No sé el tiempo que estuvo castigándole, pero me sentía incapaz de moverme, acariciándome mi trasero dolorido y presenciando aquel espectáculo, que yo acababa de sufrir en mis carnes. Los azotes sonaban como el redoble de un tambor sobre las nalgas desnudas del chico, que gemía y se debatía bajo la lluvia de golpes.

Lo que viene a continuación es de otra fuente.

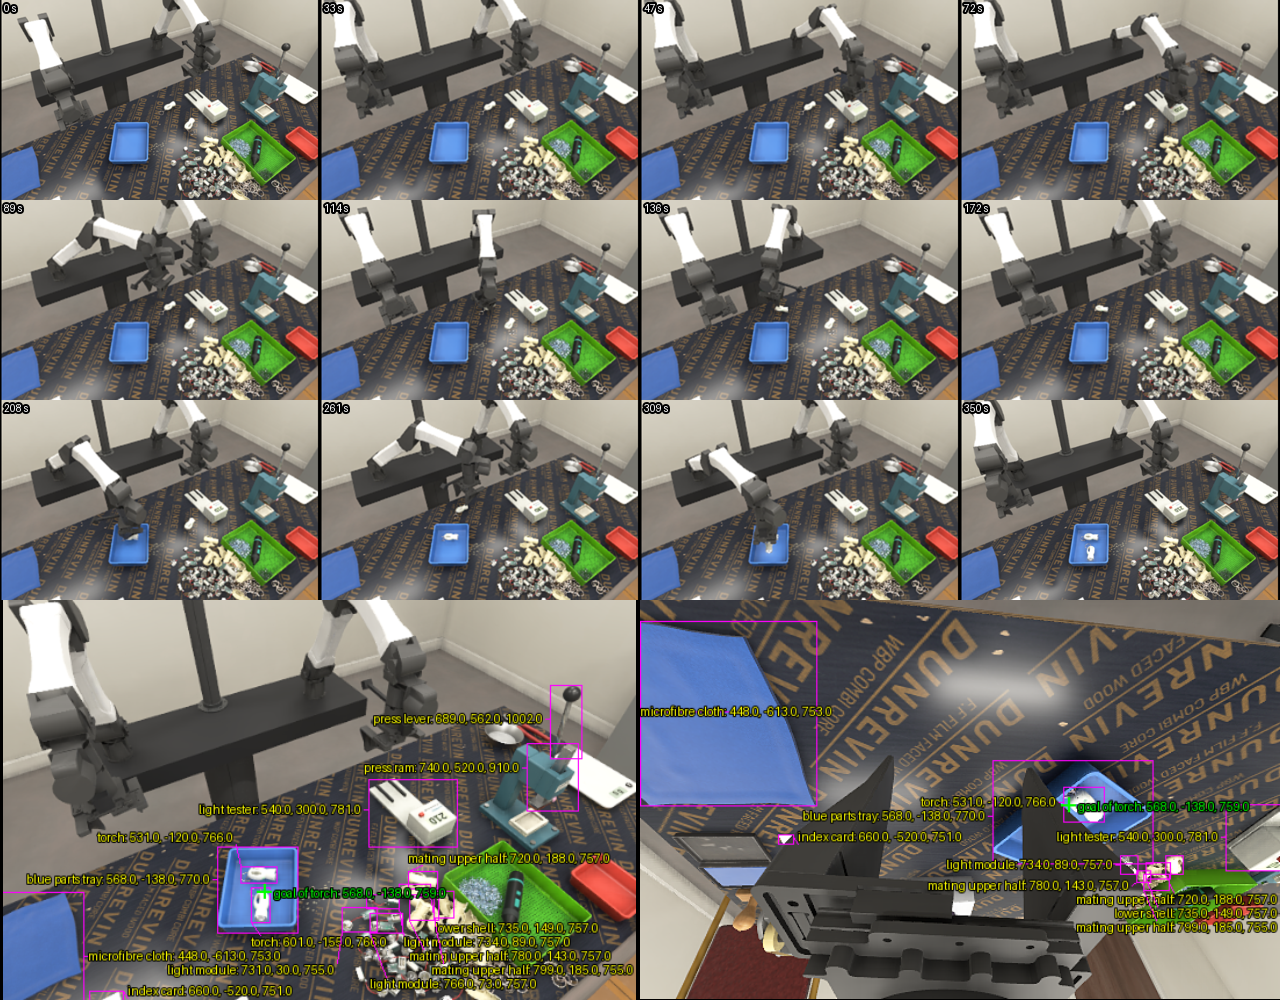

Por fin, el hombre bajó la correa, y se quedó contemplando al chico. “Por hoy, ya basta” – dijo – “Pero como mañana llegues tarde otra vez, el castigo va a ser el doble” El chico, desde su forzada postura, se limitó a asentir con la cabeza. Un nuevo correazo le hizo responder, con un gemido: “Sí, señor”. “Bien” – dijo el hombre – “Así está mejor”. Desató la cuerda, dejando caer al chico de rodillas sobre el suelo, salió del refugio y se alejó, silbando. El muchacho, con cuidado, se frotó las enrojecidas nalgas, como yo lo había hecho antes. Por fin se levantó, se subió la ropa, y salió a su vez.